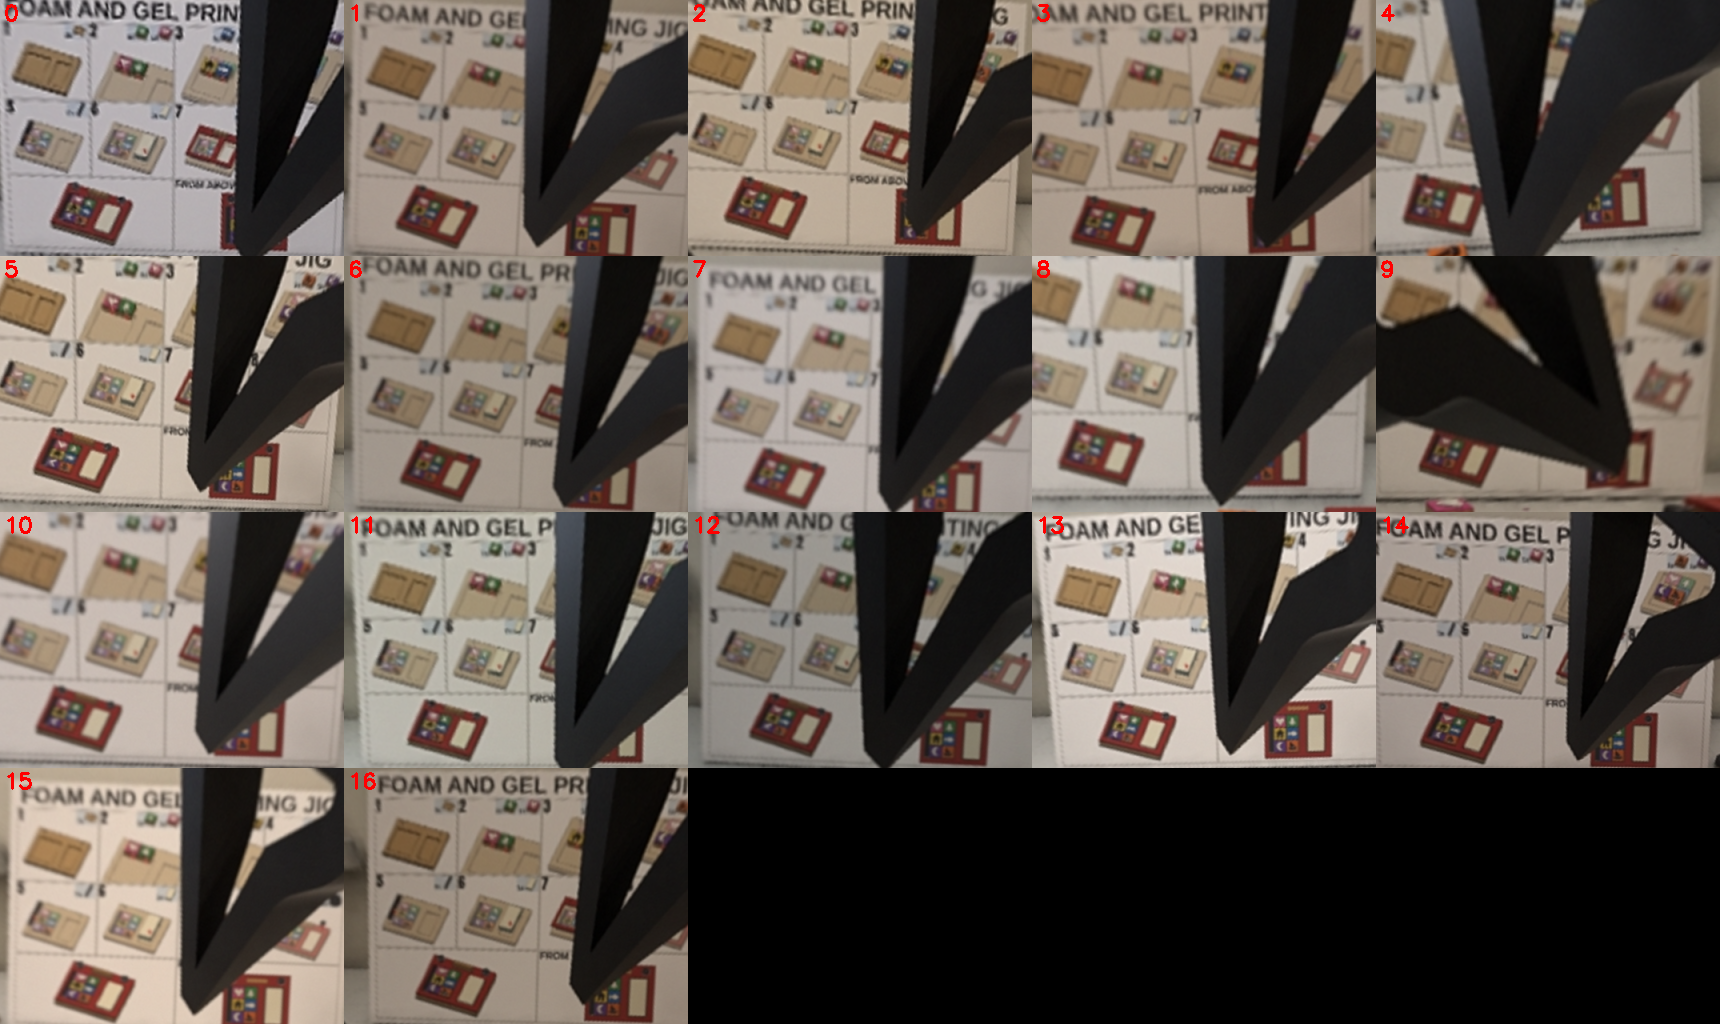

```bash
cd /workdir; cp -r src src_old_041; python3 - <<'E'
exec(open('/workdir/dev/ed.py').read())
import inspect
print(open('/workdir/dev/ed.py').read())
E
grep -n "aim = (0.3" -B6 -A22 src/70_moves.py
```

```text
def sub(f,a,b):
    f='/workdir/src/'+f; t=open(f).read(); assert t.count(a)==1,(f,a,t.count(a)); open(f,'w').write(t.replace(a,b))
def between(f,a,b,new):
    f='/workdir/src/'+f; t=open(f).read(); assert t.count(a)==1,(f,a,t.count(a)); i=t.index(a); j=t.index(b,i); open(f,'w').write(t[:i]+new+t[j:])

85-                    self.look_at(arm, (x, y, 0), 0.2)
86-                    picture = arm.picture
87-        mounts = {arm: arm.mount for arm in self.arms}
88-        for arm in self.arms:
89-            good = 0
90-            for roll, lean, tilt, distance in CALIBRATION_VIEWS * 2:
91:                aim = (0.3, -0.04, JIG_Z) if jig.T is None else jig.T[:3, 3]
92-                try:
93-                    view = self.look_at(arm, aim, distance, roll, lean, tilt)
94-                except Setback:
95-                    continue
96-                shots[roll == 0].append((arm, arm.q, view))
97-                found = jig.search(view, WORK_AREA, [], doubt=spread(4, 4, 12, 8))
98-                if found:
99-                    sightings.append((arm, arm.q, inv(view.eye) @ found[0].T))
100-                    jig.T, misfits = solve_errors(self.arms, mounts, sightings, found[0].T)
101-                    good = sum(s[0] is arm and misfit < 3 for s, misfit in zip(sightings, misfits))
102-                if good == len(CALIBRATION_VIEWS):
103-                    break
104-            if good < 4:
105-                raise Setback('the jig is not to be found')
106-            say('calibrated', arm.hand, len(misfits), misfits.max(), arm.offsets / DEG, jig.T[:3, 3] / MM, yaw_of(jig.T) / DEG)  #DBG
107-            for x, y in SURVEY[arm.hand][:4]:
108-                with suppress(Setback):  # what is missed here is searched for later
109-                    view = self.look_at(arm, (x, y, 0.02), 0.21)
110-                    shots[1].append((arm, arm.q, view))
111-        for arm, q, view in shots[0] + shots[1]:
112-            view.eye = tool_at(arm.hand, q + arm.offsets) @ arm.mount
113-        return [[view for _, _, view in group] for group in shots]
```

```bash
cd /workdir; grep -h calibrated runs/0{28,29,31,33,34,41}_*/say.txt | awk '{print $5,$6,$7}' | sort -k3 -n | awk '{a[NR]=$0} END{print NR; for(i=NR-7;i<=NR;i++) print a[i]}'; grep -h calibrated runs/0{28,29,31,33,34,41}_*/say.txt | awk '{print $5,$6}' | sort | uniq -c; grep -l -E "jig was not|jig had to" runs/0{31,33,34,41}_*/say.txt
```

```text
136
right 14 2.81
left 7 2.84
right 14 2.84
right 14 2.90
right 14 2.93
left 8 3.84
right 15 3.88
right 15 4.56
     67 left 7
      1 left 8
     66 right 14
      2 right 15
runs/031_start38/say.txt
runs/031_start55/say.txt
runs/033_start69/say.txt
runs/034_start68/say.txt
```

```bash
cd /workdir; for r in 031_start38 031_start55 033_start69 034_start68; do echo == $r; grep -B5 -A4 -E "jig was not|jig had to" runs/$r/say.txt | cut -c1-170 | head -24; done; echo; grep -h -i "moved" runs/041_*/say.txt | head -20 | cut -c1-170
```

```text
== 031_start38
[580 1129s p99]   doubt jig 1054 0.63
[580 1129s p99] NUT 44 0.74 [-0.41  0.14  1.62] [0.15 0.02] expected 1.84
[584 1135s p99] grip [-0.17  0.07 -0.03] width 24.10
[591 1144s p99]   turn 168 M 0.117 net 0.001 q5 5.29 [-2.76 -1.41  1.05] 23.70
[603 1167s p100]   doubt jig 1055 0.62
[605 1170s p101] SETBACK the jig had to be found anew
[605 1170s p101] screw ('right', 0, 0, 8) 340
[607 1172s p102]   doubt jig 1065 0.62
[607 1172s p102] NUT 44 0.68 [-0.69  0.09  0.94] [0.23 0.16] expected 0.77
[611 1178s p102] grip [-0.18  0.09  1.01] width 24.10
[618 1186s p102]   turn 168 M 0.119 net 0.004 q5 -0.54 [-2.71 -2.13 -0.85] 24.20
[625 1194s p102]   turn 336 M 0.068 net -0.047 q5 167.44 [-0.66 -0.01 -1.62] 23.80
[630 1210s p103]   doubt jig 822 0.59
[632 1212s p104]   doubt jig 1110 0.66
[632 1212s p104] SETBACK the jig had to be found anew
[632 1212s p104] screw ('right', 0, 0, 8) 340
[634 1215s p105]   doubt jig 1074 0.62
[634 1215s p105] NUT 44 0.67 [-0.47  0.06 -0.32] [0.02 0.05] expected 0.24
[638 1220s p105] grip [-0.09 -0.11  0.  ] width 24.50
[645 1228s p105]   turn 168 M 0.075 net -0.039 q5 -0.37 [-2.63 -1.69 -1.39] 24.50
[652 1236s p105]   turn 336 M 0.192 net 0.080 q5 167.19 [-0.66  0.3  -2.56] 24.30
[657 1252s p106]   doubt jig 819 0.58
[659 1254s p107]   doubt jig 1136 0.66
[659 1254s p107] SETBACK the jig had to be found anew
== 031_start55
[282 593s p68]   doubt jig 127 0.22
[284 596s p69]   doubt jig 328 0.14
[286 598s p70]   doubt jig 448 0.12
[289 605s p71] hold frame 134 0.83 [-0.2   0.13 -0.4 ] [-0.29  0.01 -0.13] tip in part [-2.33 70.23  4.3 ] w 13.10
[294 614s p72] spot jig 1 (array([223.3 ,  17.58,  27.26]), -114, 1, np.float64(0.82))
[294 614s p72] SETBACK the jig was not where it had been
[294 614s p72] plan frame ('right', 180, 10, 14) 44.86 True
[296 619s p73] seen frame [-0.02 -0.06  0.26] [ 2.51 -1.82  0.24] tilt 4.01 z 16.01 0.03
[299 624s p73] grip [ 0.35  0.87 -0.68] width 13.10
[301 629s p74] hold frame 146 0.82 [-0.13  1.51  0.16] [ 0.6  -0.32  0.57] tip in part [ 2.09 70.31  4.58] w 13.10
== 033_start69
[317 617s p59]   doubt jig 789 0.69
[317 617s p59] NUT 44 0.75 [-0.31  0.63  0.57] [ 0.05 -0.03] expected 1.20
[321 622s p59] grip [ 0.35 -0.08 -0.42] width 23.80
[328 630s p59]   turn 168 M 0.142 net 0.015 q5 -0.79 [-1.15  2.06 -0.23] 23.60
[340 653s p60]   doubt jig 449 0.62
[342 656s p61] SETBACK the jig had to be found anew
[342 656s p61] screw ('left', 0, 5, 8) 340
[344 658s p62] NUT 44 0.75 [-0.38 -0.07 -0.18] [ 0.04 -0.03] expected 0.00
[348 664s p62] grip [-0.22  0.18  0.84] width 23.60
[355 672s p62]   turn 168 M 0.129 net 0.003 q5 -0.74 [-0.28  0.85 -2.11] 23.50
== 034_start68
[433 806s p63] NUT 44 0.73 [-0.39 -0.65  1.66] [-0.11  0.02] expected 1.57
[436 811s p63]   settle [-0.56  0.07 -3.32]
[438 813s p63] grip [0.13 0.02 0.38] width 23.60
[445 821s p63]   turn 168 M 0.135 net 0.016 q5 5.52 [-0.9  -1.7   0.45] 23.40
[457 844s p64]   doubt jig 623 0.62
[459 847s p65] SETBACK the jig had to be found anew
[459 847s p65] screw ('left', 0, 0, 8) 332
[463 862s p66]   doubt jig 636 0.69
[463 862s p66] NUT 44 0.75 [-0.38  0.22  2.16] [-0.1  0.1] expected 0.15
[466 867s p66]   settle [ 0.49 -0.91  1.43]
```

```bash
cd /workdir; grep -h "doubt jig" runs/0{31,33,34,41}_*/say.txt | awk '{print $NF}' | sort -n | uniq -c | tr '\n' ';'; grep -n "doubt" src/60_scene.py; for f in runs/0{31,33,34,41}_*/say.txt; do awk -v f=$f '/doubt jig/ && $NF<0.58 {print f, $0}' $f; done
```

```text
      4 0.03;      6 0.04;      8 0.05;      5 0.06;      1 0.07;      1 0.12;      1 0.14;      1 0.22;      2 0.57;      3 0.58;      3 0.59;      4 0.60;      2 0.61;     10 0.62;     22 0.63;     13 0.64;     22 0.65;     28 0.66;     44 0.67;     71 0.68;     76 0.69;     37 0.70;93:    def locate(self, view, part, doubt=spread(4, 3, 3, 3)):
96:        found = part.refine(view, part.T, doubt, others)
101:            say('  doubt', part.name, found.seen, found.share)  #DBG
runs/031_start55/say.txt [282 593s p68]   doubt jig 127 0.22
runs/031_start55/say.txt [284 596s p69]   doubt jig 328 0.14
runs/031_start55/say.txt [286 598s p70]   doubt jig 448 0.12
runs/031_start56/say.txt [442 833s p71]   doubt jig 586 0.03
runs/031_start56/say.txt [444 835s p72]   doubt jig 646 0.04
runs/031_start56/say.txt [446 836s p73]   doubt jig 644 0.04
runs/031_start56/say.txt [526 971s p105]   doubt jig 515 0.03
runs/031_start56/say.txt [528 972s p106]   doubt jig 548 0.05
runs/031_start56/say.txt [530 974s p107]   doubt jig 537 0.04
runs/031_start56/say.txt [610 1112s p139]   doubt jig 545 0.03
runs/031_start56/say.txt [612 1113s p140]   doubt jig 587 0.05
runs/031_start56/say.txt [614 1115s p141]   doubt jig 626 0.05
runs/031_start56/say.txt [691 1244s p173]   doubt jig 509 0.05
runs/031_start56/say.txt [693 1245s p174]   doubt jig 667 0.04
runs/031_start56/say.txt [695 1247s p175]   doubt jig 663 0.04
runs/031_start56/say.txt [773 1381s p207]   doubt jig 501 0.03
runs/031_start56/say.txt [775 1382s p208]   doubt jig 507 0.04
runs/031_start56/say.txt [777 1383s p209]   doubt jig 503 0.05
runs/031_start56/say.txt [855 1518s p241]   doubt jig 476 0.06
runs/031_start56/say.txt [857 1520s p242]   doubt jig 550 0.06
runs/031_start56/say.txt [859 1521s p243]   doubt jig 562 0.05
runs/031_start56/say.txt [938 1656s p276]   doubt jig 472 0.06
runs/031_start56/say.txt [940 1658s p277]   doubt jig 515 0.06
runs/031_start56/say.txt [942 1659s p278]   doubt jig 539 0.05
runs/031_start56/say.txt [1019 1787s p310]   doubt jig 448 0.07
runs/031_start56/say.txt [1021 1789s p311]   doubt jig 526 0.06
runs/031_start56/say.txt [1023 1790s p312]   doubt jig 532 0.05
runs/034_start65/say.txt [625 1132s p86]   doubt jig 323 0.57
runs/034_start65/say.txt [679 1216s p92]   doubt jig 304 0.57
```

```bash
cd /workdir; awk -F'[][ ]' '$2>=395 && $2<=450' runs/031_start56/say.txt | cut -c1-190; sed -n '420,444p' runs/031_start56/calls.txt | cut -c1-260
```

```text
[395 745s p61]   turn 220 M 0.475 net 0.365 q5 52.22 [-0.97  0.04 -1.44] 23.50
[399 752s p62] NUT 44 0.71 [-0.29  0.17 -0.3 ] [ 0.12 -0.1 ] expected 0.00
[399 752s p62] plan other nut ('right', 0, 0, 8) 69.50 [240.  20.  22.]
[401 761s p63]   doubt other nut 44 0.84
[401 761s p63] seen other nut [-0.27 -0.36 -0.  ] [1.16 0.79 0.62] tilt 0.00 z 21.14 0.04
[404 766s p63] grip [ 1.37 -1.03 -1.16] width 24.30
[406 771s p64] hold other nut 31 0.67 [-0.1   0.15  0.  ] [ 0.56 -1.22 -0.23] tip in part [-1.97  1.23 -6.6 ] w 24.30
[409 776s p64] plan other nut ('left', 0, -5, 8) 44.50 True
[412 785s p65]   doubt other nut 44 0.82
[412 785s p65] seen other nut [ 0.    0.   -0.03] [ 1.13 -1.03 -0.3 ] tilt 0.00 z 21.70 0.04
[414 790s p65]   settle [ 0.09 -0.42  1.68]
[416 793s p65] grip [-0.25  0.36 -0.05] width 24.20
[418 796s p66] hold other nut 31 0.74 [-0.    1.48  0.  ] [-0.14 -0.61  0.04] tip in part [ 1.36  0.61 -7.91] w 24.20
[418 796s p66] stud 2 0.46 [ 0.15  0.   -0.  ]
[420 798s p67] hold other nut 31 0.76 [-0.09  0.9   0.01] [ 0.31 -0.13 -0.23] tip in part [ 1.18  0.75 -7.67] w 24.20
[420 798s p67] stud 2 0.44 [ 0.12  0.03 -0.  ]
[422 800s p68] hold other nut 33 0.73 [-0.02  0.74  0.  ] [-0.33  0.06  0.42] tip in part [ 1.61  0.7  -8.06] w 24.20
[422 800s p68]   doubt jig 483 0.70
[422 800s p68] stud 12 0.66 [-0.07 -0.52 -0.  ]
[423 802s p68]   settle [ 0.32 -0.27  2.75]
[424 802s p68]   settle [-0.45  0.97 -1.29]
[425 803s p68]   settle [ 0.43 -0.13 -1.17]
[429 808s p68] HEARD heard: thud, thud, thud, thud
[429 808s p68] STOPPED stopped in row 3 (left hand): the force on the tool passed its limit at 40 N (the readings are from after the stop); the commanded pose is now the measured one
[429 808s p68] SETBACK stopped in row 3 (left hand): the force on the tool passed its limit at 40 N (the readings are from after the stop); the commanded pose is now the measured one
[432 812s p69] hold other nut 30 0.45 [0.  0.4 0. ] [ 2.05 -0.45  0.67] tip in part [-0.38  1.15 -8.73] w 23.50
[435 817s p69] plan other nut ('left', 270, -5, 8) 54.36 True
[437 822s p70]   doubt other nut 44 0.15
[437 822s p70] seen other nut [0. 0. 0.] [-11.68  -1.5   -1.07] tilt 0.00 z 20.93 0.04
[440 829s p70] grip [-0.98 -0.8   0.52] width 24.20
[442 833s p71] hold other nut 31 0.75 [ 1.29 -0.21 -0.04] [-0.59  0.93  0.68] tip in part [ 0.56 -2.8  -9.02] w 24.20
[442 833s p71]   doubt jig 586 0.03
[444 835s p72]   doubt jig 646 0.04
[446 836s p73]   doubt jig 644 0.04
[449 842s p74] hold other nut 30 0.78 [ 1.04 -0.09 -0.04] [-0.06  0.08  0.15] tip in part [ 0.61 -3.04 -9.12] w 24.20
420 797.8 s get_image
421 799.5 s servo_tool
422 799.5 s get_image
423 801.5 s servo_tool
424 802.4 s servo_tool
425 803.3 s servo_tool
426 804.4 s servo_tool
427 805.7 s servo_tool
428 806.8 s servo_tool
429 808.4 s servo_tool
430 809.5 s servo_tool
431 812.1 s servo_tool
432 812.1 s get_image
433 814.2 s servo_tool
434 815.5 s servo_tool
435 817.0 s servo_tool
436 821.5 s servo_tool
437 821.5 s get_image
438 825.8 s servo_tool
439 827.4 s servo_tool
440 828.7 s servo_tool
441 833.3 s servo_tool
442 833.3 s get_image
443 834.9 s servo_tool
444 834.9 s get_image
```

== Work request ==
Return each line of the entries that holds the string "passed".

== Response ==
[429 808s p68] STOPPED stopped in row 3 (left hand): the force on the tool passed its limit at 40 N (the readings are from after the stop); the commanded pose is now the measured one
[429 808s p68] SETBACK stopped in row 3 (left hand): the force on the tool passed its limit at 40 N (the readings are from after the stop); the commanded pose is now the measured one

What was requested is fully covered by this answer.